Application background and overview of 3-bromo-5-chloropyridine
3-Bromo-5-chloropyridine CAS number 73583-39-8, chemical formula C5H3BrClN. Molecular weight 192.44100. Density 1.736g/cm3, melting point 80-82°C, boiling point 194.7ºC at 760 mmHg, flash point 71.5ºC, refractive index 1.581. 3-Bromo-5-chloropyridine can be used as a pharmaceutical and chemical synthesis intermediate. If 3-bromo-5-chloropyridine is inhaled, move the patient to fresh air; if there is skin contact, take off contaminated clothing, rinse the skin thoroughly with soap and water, and seek medical attention if you feel uncomfortable; if the eyes are clear, In case of contact, separate eyelids, rinse with running water or saline, and seek medical attention immediately; if ingested, rinse mouth immediately, do not induce vomiting, and seek medical attention immediately.

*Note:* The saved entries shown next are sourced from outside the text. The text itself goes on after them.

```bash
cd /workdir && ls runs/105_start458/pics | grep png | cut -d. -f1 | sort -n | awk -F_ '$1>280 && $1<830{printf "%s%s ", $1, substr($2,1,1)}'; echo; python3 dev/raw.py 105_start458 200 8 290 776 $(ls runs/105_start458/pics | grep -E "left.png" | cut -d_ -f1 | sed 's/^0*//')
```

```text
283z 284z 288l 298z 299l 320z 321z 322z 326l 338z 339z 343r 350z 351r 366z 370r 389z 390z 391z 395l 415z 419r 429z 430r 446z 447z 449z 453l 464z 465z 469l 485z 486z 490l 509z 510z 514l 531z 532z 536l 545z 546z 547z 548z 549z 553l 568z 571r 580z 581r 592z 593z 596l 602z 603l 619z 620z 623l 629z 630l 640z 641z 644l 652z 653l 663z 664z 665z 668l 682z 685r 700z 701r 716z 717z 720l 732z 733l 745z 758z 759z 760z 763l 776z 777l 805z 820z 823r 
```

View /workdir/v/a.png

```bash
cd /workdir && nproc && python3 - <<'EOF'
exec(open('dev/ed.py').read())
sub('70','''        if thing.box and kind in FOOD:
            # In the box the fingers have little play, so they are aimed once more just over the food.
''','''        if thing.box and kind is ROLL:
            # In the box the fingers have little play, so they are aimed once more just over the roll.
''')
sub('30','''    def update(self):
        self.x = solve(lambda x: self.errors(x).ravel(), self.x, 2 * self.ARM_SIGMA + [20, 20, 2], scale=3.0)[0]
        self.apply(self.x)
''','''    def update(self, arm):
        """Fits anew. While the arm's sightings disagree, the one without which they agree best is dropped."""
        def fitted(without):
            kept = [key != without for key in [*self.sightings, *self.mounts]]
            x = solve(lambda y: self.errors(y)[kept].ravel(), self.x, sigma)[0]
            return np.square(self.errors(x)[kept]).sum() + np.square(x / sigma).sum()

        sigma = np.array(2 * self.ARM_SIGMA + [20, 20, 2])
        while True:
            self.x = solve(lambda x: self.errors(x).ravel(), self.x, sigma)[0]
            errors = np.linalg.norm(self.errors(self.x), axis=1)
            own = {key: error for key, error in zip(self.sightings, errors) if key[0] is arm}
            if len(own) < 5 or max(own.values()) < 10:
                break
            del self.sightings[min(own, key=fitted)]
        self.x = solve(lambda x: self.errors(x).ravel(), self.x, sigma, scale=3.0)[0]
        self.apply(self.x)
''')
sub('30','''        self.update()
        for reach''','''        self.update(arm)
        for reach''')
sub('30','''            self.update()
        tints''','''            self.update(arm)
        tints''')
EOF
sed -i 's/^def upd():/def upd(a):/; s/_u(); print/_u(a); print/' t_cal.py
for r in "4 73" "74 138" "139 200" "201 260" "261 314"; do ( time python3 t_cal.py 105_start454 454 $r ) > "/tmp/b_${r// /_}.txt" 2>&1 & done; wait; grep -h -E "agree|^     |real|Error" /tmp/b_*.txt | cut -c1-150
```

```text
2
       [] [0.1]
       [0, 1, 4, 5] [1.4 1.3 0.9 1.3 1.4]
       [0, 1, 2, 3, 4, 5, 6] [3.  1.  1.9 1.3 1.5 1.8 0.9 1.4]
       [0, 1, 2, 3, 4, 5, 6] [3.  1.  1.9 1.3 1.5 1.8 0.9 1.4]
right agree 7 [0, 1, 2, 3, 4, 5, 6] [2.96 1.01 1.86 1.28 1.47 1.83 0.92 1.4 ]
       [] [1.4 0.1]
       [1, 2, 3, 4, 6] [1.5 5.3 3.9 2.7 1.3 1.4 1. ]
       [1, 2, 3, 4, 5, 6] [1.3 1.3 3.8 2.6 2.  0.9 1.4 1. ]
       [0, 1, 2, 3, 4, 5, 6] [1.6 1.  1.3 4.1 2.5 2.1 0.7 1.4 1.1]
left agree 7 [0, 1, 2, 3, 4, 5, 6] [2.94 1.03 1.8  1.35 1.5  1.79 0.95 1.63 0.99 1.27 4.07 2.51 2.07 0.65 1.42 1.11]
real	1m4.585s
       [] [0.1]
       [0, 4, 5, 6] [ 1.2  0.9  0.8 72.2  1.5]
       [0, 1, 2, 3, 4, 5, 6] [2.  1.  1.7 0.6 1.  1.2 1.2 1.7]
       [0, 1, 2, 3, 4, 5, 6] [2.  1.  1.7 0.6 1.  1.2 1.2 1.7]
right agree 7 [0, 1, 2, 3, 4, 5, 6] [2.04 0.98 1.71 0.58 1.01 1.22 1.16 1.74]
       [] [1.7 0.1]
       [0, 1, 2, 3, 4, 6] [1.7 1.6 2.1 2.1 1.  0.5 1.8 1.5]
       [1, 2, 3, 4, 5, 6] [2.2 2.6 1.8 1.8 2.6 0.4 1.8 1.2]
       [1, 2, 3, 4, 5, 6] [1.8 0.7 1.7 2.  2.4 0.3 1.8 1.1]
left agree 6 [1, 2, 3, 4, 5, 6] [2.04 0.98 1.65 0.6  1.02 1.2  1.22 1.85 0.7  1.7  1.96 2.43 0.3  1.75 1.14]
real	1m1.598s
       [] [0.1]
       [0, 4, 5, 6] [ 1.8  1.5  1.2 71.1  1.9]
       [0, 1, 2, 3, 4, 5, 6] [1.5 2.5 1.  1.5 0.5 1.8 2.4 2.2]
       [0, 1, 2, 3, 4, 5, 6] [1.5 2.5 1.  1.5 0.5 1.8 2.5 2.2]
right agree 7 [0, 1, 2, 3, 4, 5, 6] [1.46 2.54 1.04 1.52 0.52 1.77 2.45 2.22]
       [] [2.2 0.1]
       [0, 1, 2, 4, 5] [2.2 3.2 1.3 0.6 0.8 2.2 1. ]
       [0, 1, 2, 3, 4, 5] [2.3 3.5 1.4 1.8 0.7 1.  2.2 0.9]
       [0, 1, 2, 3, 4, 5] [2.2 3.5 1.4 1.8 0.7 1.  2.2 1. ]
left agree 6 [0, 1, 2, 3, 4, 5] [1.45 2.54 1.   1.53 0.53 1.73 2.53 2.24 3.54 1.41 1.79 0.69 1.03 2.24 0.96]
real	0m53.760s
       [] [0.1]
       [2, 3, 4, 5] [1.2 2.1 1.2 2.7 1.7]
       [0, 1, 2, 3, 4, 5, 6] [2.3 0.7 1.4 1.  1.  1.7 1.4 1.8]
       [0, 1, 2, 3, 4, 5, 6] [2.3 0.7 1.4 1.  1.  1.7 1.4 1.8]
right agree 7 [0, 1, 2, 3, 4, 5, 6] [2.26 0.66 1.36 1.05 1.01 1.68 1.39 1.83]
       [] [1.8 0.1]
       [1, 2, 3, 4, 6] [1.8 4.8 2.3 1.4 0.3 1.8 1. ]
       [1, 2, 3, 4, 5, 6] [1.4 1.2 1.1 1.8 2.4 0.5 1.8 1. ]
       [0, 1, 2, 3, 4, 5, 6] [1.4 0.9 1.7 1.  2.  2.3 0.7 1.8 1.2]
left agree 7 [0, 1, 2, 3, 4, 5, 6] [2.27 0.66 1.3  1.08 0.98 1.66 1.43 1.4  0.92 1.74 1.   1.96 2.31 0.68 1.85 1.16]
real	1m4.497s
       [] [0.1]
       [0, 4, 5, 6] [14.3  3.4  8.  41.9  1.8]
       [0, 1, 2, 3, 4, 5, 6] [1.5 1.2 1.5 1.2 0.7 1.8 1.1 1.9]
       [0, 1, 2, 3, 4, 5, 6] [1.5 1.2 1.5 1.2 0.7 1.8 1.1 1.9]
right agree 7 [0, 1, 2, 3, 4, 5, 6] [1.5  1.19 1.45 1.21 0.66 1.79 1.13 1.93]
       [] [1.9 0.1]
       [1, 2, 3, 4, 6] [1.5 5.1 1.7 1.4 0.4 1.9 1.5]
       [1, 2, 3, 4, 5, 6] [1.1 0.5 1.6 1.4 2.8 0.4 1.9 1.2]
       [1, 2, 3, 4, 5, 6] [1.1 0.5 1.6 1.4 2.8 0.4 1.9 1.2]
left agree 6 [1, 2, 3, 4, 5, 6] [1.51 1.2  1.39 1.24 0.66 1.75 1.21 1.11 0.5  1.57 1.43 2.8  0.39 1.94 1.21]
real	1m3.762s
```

Application structure of 3-bromo-5-chloropyridine
Applications of 3-bromo-5-chloropyridine
3-Bromo-5-chloropyridine can be used as an intermediate for pharmaceutical and chemical synthesis, such as the synthesis of 3-chloropyridine derivatives, using 2,3-dichloropyridine, 3-bromo-5-chloropyridine and 2,5 -Dichloropyridine was used as the starting material, and 14 kinds of 3-chloropyridine derivatives were synthesized through three methods: nucleophilic substitution reaction, Suzuki coupling reaction and Buchwald-Hartwig amination reaction. The product structures were analyzed by 1H NMR and GC. -Identification of MS.
For example, the synthesis of 3-chloro-5-cyclopropylpyridine: Add 5-O g (26-0 mm01) 3-bromo-5-chloropyridine and 25.0 g (118.3 mmol) potassium phosphate, then add 120 mL toluene and 6 mL water, and after ultrasonic treatment for 10 minutes, add 126.0 mg (0.6 mmol) palladium acetate, 294.6 mg (1.1 mmol) diphenylphosphine and 1.5 g (16.9 mmol) cyclopropyl boronic acid, heated to 100 oC in a nitrogen atmosphere, and after two hours of reaction, continued to add 126.0 mg (0.6 mmol) palladium acetate, 316.0 mg (1.1 mmol) cyclohexylphosphine and 1-5 g (16.9 mmol) cyclopropyl Boric acid, after reacting for two hours, continue to add 126.0 mg (0.6 mmol) palladium acetate, 294.6 mg (1-1 mmol) triphenylphosphine and 1.5 g (16-9 mmol) cyclopropylboronic acid, and stir for two hours Afterwards, the temperature dropped to room temperature and the reaction was continued for 16 hours.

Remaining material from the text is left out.